Gov. Ron DeSantis’ administration violated the First Amendment by threatening to prosecute broadcasters if they didn’t stop airing a political ad supporting an abortion rights ballot initiative, the measure’s sponsor alleged in a lawsuit filed Wednesday.
Floridians Protecting Freedom sued the state in federal court, the latest legal salvo over the contentious Amendment 4 measure on the Nov. 5 ballot that would repeal the state’s six-week abortion ban.
“The state of Florida’s crusade against Amendment 4 is unconstitutional government interference — full stop,” Lauren Brenzel, Yes on 4 campaign director, said in a prepared statement. “The state cannot coerce television stations into removing political speech from the airwaves in an attempt to keep their abortion ban in place.”
Florida Department of Health’s General Counsel John Wilson sent a cease-and-desist letter to local TV stations on Oct. 3 demanding they remove the ads within 24 hours or the department would seek criminal charges for spreading lies about Florida’s six-week abortion ban.
It was one of a series of controversial steps the DeSantis administration has taken against Amendment 4, raising questions about the ethical and legal lines between governmental authority and political campaigning.
At least one station — WINK-TV in Fort Myers — stopped airing the ad after receiving the letter, according to the lawsuit.
Wilson and Florida Surgeon General Joseph Ladapo, the head of the Department of Health, are listed as defendants in the suit. Wilson is no longer with the agency, the Miami Herald reported.
Health department officials did not immediately respond to a request for comment.

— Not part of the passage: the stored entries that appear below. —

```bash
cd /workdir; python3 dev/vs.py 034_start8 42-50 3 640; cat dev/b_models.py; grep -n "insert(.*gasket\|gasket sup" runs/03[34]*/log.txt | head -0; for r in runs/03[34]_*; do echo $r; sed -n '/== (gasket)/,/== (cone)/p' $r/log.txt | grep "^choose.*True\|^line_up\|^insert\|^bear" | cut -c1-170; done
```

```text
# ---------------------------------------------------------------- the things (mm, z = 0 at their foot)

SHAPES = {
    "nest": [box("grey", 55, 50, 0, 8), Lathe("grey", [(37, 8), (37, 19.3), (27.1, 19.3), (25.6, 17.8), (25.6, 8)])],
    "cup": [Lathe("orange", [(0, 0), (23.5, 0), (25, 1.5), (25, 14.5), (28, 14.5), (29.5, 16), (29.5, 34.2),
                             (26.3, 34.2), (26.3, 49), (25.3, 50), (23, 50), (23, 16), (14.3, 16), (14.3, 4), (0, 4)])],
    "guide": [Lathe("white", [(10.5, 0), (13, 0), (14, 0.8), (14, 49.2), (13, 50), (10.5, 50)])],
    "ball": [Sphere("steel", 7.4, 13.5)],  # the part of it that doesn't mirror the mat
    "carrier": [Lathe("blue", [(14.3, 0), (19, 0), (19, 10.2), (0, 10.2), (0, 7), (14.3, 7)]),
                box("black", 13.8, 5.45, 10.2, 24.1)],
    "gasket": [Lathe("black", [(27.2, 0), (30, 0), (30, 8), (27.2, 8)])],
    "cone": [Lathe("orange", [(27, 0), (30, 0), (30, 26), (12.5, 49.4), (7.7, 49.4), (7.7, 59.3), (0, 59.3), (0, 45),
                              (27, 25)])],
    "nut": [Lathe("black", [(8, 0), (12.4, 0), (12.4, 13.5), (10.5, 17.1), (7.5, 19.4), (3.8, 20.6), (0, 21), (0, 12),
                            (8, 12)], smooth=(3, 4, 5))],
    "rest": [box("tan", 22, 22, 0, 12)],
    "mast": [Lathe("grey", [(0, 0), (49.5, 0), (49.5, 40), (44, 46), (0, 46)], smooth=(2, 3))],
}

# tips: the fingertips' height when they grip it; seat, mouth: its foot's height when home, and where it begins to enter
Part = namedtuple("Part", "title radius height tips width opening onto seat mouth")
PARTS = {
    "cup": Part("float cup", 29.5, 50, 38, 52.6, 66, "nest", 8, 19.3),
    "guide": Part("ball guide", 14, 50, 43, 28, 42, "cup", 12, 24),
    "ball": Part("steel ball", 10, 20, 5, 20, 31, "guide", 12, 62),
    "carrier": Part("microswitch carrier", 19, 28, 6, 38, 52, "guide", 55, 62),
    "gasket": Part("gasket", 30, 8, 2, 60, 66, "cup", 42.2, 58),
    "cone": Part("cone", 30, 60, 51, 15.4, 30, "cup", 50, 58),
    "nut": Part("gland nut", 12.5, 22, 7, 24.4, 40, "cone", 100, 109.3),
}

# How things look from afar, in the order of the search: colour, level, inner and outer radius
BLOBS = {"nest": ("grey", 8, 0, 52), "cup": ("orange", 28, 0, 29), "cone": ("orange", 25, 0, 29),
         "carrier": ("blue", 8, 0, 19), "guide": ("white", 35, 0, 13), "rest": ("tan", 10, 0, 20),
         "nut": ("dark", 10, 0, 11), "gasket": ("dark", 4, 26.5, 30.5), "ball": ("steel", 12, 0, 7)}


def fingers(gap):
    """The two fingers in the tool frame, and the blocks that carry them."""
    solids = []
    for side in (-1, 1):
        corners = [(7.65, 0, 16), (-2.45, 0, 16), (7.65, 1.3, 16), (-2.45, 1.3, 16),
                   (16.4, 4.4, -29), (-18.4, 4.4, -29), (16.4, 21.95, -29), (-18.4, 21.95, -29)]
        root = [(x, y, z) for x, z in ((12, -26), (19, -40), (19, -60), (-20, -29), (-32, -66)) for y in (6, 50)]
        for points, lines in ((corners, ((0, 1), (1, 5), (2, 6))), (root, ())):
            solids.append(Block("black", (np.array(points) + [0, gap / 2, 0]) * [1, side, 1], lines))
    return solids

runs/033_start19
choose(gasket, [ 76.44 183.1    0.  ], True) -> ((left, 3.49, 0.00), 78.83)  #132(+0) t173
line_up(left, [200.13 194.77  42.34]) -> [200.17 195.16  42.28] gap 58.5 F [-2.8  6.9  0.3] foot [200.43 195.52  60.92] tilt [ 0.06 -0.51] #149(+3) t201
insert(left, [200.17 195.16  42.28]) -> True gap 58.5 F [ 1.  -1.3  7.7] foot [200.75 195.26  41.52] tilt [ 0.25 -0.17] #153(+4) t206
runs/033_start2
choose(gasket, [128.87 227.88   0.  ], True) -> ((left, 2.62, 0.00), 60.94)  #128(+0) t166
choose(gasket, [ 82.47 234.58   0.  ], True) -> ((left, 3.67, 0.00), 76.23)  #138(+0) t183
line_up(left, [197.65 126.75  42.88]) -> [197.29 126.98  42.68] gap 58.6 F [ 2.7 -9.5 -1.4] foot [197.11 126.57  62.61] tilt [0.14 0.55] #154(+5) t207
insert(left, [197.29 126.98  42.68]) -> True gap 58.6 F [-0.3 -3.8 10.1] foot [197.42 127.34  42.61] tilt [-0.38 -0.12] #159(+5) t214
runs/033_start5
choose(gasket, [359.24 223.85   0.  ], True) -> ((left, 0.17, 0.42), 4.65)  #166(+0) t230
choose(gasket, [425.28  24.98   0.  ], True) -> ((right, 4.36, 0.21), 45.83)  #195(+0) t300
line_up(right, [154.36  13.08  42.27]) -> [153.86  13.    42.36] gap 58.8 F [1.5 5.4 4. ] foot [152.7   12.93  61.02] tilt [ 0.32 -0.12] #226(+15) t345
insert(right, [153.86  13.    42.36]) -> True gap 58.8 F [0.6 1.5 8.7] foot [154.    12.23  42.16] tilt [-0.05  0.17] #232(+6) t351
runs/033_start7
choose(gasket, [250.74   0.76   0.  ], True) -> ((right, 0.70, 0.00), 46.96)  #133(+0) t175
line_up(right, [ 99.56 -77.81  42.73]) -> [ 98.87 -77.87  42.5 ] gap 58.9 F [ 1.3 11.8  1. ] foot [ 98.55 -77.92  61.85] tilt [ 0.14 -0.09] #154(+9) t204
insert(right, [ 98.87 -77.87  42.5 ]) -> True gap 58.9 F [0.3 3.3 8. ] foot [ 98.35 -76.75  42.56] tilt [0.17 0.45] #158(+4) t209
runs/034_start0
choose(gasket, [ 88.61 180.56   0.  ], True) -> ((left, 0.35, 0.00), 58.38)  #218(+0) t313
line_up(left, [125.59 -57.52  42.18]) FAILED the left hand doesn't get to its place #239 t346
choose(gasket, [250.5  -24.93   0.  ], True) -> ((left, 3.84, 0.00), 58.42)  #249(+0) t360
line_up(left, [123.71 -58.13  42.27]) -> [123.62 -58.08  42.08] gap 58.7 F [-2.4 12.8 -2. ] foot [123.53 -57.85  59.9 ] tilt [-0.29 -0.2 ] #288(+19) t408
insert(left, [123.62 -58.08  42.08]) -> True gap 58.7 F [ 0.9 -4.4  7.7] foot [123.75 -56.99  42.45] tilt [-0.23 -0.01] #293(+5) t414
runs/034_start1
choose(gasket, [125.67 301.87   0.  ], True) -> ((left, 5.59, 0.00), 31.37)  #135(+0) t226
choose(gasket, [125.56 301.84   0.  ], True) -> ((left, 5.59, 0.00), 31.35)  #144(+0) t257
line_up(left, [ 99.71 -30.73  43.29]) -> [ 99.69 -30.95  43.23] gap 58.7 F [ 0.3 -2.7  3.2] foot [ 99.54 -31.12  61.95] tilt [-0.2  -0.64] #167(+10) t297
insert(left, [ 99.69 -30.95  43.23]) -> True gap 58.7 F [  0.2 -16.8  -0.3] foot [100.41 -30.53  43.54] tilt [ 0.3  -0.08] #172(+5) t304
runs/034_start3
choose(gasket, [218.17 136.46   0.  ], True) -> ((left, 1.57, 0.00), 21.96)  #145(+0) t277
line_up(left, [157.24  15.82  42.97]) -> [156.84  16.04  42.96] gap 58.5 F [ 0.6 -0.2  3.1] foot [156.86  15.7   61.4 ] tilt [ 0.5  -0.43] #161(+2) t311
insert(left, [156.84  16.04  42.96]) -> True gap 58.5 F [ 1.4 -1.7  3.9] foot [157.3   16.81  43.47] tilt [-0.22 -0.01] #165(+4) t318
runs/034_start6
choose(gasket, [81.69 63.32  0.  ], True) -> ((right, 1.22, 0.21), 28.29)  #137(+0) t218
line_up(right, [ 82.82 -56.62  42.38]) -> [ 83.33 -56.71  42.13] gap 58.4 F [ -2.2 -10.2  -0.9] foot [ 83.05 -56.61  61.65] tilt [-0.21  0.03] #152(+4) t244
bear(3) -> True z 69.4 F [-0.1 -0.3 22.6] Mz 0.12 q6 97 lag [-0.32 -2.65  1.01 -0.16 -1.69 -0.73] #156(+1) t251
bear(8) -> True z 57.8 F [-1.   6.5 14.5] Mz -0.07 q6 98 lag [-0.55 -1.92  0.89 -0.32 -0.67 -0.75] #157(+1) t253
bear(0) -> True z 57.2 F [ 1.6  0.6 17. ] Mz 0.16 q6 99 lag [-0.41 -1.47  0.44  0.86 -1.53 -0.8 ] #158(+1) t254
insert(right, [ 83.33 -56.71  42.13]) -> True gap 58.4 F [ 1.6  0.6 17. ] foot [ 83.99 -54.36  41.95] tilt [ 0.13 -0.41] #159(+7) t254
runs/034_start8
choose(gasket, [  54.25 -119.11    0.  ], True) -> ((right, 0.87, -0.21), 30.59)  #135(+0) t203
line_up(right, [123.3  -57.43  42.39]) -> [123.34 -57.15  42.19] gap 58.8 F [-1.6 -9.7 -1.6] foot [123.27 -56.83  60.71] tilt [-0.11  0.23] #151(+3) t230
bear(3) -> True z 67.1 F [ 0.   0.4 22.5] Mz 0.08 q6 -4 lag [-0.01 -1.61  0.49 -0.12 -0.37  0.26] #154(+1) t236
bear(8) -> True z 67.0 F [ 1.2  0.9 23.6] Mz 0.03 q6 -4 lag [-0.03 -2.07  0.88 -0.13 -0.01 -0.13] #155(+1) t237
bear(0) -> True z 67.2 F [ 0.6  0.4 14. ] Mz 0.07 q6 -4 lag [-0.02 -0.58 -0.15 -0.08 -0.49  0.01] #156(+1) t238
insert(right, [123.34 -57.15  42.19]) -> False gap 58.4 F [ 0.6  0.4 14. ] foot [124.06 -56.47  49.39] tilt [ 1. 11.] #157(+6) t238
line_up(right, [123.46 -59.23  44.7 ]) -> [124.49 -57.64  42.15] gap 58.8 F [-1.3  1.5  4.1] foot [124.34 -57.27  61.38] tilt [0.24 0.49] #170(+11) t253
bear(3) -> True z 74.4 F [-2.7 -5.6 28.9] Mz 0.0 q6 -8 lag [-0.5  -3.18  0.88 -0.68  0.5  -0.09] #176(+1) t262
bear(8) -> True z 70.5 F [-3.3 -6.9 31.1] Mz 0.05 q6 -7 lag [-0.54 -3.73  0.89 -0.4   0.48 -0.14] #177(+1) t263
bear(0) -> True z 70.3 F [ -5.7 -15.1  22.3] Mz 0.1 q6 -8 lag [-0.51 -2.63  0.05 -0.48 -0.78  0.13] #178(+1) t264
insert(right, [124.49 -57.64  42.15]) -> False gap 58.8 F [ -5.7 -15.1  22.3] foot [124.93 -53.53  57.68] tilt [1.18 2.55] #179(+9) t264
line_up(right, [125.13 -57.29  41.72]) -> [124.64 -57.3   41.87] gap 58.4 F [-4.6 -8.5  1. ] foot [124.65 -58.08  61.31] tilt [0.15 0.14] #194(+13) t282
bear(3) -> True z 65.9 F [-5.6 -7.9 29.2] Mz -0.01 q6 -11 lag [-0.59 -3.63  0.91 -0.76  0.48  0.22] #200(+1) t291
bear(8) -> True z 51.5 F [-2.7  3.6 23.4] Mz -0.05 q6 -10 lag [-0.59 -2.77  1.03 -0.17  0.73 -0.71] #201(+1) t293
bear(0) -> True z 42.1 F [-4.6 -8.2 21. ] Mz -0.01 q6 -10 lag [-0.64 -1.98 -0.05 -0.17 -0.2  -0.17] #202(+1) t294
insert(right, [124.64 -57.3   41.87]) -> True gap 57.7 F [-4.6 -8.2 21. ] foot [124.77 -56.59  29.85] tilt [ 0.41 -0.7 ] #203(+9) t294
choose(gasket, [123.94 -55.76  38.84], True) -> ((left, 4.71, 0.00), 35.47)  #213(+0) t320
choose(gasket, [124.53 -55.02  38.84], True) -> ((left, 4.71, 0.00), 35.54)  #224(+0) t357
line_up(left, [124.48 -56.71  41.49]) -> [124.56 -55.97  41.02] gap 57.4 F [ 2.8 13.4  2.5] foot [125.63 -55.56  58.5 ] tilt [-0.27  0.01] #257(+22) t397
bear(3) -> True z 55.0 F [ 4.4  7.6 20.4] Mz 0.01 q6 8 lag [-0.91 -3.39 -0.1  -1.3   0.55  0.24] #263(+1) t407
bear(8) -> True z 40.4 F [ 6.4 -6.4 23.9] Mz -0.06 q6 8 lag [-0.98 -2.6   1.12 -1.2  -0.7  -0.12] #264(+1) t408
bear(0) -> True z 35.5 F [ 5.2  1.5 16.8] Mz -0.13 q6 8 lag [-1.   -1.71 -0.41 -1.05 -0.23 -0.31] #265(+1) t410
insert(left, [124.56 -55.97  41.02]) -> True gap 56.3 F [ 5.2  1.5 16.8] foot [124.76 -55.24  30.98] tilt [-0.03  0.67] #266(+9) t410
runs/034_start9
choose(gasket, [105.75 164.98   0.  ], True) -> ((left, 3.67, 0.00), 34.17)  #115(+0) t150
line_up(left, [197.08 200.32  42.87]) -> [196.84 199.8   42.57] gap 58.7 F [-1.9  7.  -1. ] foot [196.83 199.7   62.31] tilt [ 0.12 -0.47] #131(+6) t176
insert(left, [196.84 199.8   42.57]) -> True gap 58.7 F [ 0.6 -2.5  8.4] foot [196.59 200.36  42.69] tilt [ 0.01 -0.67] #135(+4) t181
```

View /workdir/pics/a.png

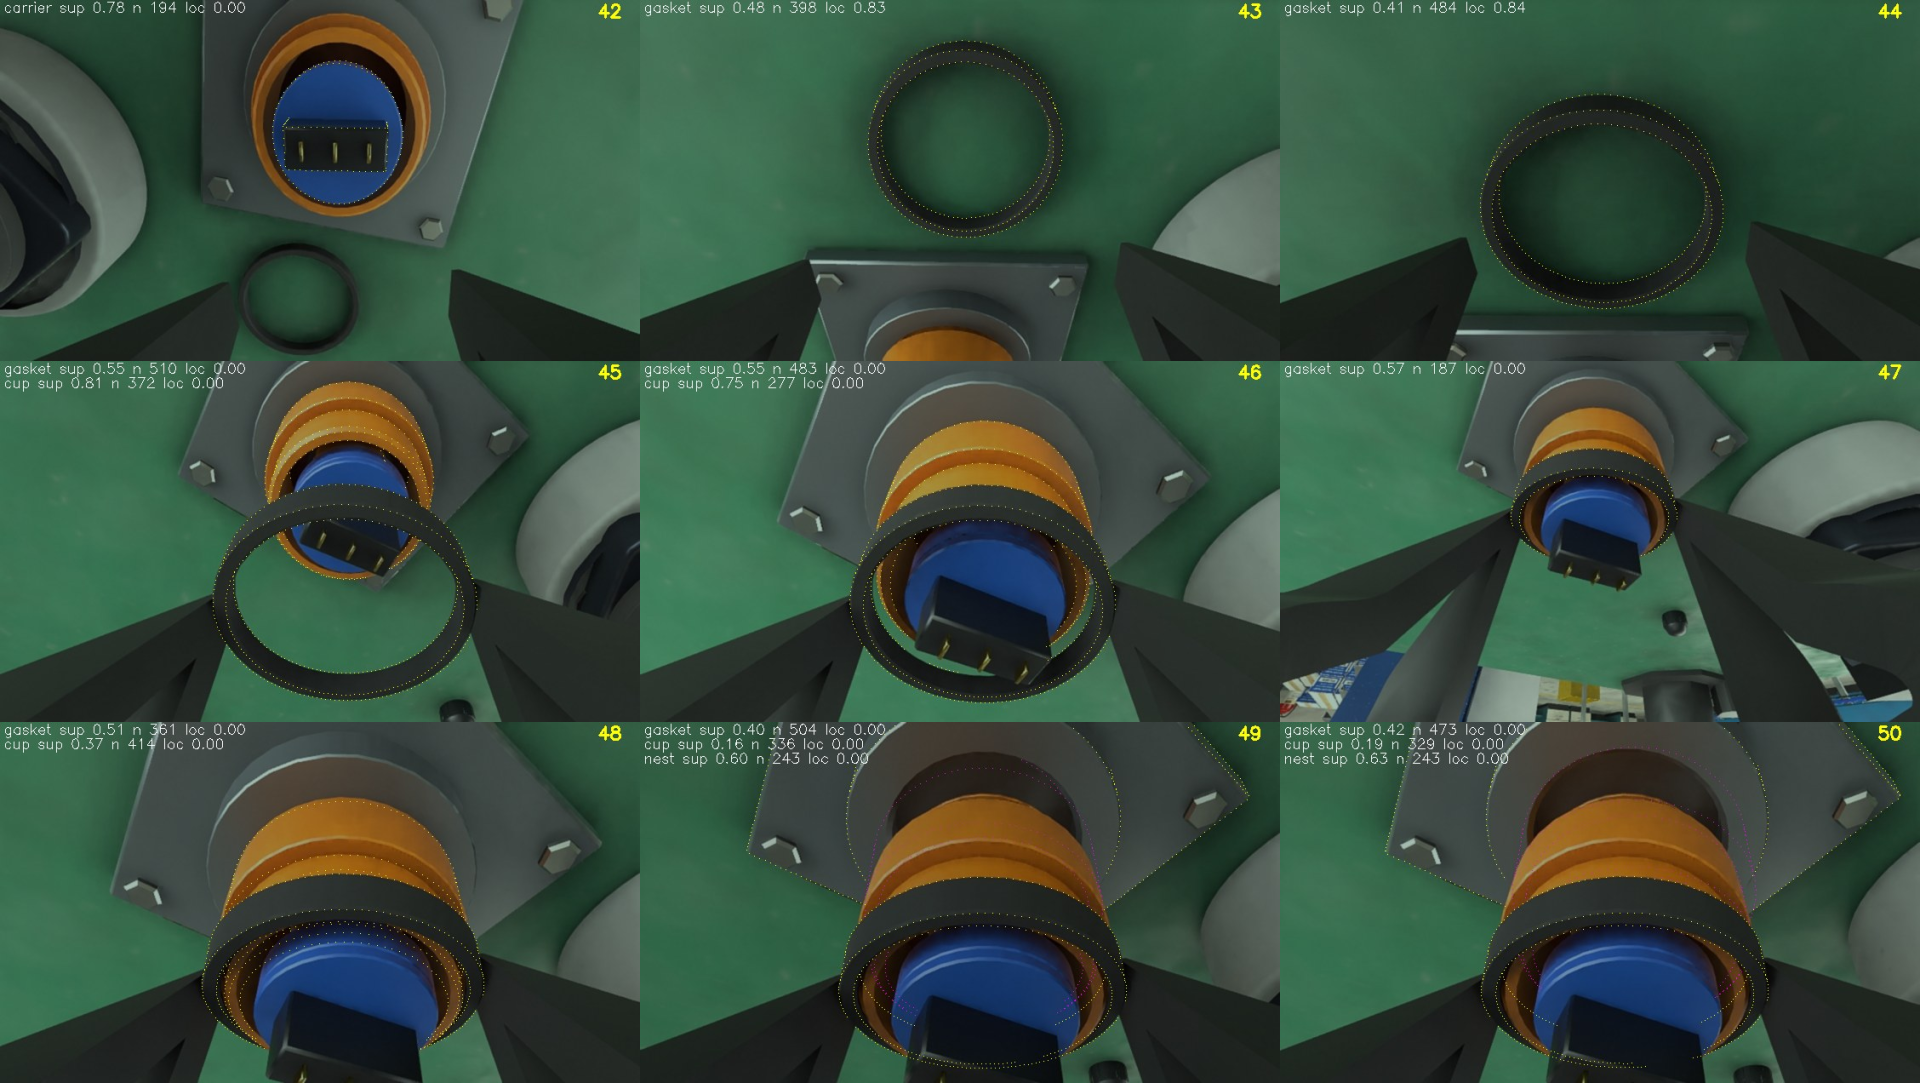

In the 30-second ad, a Tampa Bay woman named Caroline Williams recounts the traumatic experience of discovering she had terminal brain cancer when she was 20 weeks pregnant and needing an abortion to receive life-extending treatment. “The doctors knew if I did not end my pregnancy, I would lose my baby, I would lose my life, and my daughter would lose her mom. Florida has now banned abortion even in cases like mine,” she says.
Health officials called the ad false and wrote in the letter that it could threaten the health of women by leading some to believe they were ineligible for medical treatment. Florida’s abortion ban includes exceptions to save a pregnant woman’s life or “avert a serious risk of substantial and irreversible physical impairment of a major bodily function of the pregnant woman other than a psychological condition.”
The First Amendment “does not include free rein to disseminate false advertisements which, if believed, would likely have a detrimental effect on the lives and health of pregnant women in Florida,” Wilson wrote.
The ad constituted a “sanitary nuisance” punishable through “criminal proceedings,” he wrote in the letter to television stations in Tampa, Gainesville, Sarasota, Panama City and other markets.
Amendment 4 supporters said in their lawsuit that a Florida OB-GYN had attested under penalty of perjury that the state’s laws would prevent her from treating a patient in Williams’ situation because it could be viewed as a crime.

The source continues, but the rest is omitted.